Confesso que tive a certeza de que nesta semana não poderia me apoderar deste espaço para continuar meu diálogo, quase mudo, com vocês.
Não por não querer, ou não ter assunto, mas por não ter a clareza de como abordar um assunto muitíssimo delicado que se apoderou da minha semana.
Para tanto precisei reintegrar alguns valores e certezas, para assim restabelecer a posse deste espaço e, sobretudo de um pouco do seu tempo.
Tentando reintegrar a ordem do meu e do seu raciocínio já adianto algumas explicações que deixarão bem claras todas as posses e reintegrações aqui descritas.

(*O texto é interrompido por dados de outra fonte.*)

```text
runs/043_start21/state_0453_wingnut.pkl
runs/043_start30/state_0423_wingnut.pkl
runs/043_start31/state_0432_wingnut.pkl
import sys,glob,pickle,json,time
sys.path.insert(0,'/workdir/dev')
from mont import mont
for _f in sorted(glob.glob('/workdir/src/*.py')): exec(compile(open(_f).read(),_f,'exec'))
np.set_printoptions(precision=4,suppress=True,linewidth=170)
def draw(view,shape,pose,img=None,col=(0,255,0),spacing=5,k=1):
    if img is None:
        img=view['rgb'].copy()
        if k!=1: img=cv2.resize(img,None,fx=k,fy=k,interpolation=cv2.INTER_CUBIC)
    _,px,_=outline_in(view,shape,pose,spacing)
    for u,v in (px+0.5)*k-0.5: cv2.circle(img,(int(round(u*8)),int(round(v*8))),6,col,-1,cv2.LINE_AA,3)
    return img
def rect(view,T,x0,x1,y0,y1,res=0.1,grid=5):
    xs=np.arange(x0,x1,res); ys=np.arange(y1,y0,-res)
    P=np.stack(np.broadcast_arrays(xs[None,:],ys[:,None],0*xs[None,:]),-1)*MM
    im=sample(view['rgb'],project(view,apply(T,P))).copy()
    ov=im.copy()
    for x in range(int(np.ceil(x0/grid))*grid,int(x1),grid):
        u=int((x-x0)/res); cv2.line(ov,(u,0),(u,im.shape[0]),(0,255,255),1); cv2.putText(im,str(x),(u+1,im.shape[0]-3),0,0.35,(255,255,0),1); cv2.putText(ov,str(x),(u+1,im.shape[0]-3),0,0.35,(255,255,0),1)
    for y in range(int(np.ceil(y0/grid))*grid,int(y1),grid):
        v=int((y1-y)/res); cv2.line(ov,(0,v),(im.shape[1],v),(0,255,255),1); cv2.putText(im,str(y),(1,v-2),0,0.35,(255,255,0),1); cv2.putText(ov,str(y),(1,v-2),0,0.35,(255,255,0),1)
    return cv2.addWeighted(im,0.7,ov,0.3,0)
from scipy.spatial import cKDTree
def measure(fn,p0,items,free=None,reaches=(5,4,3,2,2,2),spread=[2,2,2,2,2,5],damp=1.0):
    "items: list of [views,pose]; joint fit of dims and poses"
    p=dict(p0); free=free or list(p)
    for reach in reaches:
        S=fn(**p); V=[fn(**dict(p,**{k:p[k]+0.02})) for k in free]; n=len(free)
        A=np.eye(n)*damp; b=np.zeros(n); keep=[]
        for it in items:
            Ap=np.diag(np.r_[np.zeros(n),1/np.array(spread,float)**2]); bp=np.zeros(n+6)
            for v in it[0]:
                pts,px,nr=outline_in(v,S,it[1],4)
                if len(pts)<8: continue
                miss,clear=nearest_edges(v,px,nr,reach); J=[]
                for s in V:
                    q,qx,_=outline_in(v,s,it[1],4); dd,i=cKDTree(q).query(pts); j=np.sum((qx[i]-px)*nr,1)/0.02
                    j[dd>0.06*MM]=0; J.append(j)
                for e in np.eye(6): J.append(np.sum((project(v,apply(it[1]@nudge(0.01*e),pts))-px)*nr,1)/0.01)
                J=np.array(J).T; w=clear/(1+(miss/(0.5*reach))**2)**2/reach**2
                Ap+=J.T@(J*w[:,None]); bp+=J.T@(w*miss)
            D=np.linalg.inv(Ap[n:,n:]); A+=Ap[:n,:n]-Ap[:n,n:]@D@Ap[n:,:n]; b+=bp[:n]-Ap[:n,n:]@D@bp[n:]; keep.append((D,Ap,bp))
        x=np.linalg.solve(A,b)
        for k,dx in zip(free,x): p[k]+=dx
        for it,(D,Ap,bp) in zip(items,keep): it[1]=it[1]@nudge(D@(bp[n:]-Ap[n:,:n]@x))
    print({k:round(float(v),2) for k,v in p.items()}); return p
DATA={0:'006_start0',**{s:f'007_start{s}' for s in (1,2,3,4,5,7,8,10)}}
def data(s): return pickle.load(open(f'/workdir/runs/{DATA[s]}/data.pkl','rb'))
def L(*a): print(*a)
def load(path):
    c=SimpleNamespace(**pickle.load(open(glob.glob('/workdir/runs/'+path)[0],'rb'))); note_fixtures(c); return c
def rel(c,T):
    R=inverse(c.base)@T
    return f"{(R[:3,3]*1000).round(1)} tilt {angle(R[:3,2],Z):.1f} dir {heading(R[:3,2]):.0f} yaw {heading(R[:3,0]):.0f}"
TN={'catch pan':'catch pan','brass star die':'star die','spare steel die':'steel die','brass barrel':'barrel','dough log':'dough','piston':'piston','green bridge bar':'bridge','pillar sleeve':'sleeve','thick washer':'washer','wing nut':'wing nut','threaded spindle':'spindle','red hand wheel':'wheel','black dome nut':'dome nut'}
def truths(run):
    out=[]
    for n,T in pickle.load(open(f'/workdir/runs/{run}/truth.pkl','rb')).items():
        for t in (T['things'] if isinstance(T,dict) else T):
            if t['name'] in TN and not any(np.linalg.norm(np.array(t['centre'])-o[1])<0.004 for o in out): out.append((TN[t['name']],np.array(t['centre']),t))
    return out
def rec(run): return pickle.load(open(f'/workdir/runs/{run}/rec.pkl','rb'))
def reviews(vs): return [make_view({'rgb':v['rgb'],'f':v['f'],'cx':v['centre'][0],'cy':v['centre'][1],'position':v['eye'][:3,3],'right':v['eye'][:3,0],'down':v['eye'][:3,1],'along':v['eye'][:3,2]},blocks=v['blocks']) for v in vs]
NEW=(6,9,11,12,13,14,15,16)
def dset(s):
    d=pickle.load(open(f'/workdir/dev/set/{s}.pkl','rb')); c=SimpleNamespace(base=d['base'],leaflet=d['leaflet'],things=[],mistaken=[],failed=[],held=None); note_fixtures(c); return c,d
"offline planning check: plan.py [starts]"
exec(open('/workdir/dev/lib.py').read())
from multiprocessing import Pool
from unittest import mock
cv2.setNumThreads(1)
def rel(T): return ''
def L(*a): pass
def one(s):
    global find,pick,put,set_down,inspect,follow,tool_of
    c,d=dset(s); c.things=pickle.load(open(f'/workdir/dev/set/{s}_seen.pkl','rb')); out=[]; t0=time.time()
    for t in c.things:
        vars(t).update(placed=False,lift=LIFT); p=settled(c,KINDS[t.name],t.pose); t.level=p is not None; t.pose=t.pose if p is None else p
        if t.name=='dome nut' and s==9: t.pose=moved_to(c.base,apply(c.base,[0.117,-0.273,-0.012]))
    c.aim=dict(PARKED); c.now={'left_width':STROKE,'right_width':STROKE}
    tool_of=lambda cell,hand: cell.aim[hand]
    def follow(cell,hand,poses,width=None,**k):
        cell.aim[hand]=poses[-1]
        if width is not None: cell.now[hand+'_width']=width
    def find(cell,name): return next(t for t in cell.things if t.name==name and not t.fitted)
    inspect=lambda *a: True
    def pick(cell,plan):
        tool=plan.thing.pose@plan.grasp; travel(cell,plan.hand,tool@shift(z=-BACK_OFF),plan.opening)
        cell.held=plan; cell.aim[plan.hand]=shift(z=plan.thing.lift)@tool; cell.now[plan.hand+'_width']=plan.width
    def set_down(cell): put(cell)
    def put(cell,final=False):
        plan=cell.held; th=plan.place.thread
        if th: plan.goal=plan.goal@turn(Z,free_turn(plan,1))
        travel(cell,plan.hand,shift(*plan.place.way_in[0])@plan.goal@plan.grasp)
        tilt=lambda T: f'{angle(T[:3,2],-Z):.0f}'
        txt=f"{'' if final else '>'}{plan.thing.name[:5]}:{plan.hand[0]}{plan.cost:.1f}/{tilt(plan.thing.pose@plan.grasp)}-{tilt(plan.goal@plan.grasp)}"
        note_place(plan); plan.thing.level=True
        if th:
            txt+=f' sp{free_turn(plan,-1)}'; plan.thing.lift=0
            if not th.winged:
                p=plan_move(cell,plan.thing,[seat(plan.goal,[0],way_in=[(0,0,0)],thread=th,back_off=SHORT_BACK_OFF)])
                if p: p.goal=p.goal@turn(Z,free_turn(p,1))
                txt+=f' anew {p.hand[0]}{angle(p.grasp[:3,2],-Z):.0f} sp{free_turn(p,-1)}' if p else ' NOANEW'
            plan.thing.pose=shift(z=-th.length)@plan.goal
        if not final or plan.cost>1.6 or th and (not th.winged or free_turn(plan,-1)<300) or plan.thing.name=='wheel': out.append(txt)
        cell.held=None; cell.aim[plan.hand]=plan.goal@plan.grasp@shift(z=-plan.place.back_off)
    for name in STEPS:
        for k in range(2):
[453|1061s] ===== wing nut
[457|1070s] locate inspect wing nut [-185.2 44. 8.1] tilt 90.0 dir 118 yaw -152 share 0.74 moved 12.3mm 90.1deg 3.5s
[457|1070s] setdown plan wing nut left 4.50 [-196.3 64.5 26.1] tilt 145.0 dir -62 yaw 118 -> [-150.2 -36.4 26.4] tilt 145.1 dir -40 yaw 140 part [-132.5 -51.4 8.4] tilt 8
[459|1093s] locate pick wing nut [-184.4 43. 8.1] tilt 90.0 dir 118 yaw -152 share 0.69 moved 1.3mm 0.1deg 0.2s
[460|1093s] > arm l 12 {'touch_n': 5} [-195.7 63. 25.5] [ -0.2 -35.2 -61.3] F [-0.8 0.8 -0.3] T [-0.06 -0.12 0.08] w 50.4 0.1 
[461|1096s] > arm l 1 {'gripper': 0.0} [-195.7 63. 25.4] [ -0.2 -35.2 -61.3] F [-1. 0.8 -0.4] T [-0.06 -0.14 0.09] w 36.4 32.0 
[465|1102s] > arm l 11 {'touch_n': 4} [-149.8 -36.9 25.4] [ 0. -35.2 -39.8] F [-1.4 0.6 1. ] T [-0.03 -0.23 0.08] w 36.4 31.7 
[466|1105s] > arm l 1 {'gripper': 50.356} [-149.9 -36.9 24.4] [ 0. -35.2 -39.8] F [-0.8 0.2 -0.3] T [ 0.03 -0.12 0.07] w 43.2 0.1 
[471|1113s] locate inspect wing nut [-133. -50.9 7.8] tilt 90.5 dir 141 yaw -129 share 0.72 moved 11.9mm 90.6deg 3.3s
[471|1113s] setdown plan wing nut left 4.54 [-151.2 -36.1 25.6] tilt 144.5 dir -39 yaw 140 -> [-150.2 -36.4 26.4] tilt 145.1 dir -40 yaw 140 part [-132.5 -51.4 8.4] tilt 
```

No início desta semana fui convocada com outras vinte e uma colegas para atuar em uma ação de reintegração de posse. No caso em questão seria uma operação para restabelecer ao proprietário a posse de cinco blocos de prédios residenciais, que haviam sido apossados por quase cem famílias há aproximadamente seis meses.
Segundo o dicionário, o conceito reintegrar significa “restabelecer (alguém) na posse de um bem de que fora despojado”, e o termo posse, “o estado de quem frui uma coisa ou a tem em seu poder”.
Ressalta-se que ainda de acordo com o dicionário o termo apossar prevê entre seus significados: apoderar-se, invadir, dominar e o que mais me chamou a atenção: conquistar.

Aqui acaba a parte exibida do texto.